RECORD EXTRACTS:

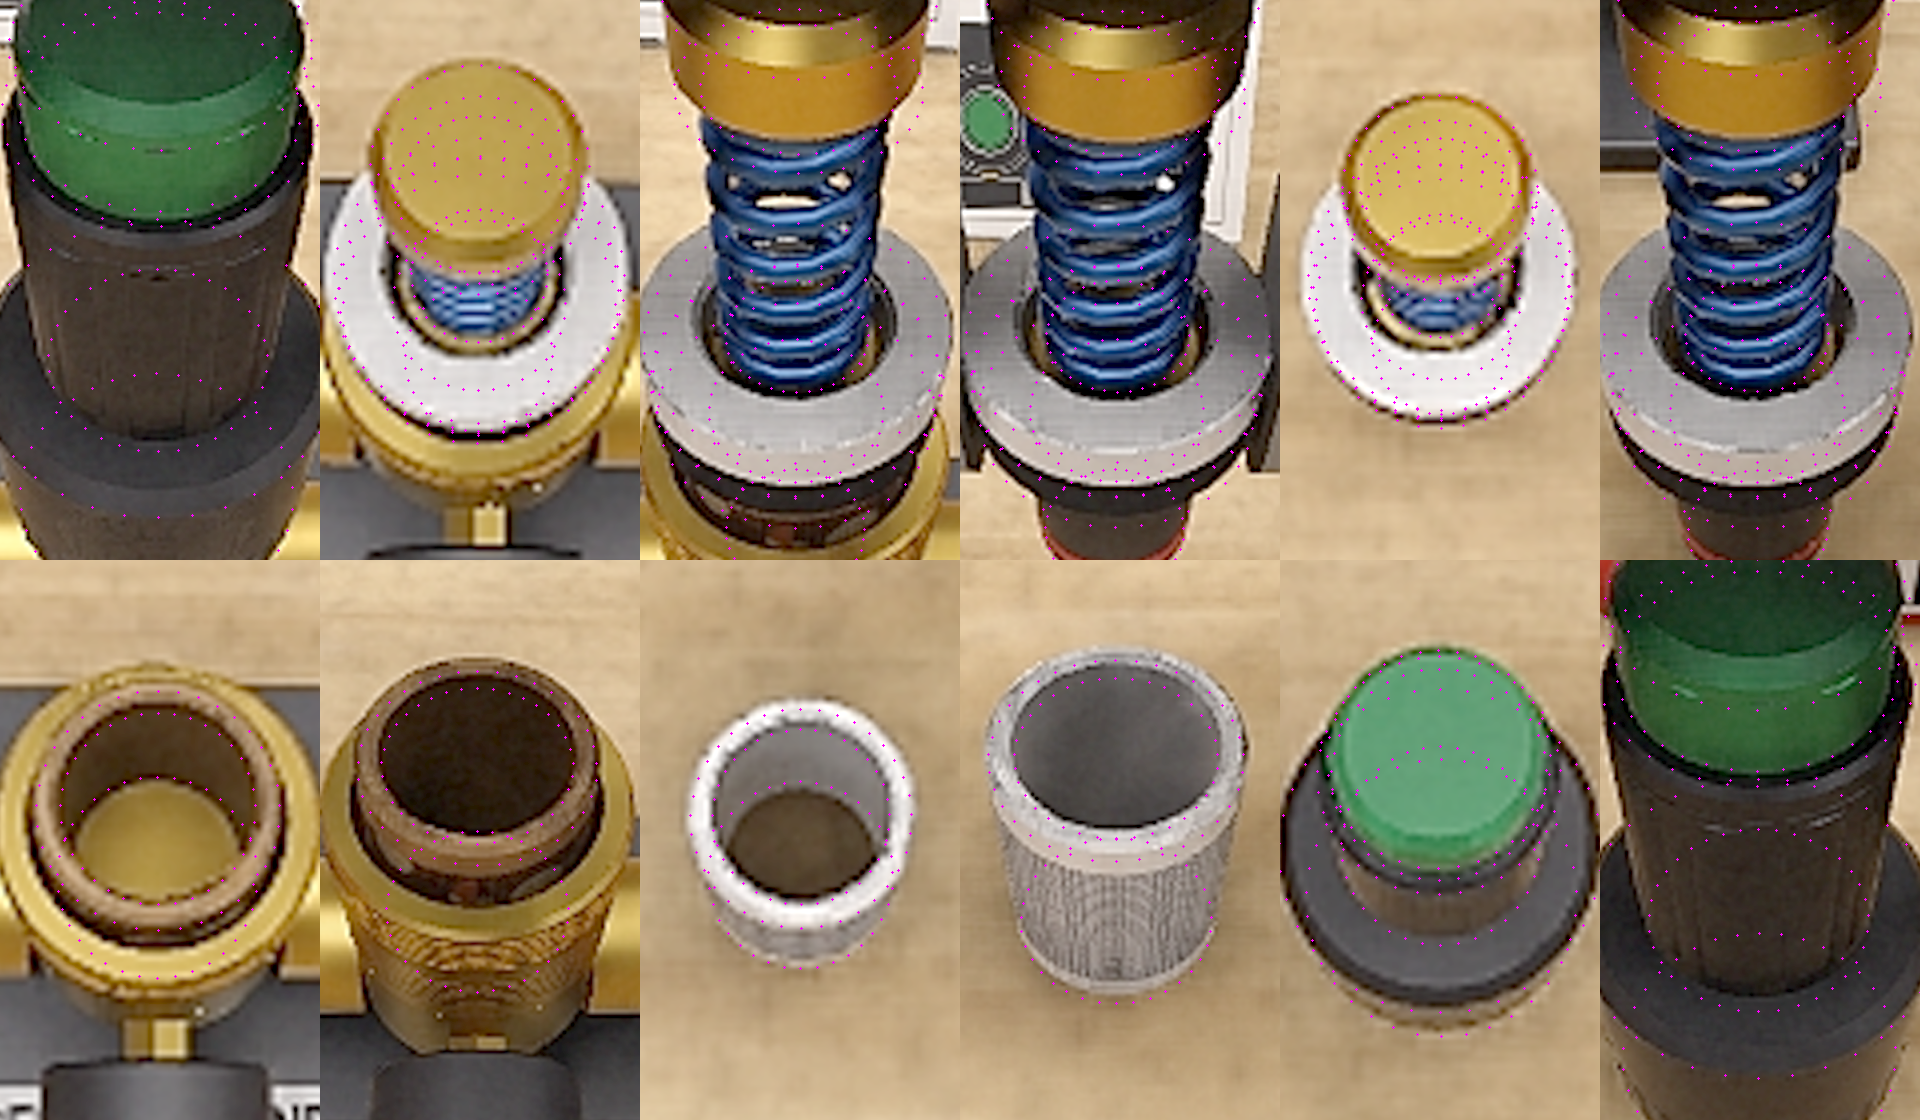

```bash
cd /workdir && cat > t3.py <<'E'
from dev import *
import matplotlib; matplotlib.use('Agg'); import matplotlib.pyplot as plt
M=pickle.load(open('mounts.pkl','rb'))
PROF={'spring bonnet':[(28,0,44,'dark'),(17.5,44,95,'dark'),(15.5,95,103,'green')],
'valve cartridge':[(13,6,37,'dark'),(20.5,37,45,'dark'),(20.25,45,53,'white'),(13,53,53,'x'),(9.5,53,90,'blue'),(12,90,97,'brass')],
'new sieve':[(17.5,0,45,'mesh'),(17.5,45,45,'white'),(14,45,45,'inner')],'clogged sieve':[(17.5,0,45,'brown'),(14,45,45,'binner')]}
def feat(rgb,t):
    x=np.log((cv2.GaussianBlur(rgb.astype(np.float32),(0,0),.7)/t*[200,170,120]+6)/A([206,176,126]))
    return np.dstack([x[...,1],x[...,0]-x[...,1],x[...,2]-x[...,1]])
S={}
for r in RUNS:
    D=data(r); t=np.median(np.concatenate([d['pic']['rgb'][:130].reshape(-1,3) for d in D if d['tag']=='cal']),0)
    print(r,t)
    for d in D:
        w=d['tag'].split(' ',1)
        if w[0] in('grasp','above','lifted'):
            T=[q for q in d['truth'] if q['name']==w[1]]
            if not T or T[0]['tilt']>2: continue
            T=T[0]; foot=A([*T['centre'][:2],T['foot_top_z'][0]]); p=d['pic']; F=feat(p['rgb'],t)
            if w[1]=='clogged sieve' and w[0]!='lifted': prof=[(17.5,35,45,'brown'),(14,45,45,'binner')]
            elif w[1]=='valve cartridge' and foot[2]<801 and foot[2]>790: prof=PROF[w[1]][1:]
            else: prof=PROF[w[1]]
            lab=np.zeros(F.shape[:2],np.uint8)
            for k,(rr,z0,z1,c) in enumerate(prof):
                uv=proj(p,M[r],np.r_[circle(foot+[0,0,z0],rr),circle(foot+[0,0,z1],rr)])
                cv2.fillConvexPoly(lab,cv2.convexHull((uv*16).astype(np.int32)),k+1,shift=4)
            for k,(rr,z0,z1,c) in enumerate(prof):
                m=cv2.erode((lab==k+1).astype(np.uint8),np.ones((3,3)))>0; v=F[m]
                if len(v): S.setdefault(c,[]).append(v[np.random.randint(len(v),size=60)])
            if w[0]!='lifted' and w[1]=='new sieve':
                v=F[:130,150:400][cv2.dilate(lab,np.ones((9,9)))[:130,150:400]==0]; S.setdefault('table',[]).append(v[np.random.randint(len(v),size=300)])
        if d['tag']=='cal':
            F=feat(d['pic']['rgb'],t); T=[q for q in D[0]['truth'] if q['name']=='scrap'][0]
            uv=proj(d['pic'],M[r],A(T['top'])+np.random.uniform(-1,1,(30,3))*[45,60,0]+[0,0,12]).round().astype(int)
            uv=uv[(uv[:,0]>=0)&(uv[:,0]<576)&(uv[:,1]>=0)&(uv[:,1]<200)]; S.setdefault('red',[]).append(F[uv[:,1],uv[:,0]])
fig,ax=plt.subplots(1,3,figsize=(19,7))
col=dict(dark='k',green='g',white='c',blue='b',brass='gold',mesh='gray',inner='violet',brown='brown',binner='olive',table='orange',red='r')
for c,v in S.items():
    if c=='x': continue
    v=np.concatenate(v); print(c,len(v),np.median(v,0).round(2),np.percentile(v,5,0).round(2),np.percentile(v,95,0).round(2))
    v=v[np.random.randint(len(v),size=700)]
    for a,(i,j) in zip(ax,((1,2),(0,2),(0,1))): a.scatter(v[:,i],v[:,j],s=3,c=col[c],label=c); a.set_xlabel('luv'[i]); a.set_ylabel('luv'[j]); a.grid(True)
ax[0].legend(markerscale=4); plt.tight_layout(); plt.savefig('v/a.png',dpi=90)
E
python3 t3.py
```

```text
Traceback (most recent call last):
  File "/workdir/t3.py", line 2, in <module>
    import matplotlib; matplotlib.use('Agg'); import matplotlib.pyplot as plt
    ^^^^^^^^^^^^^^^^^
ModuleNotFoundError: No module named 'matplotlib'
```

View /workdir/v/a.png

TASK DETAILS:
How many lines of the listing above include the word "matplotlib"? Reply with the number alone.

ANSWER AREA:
3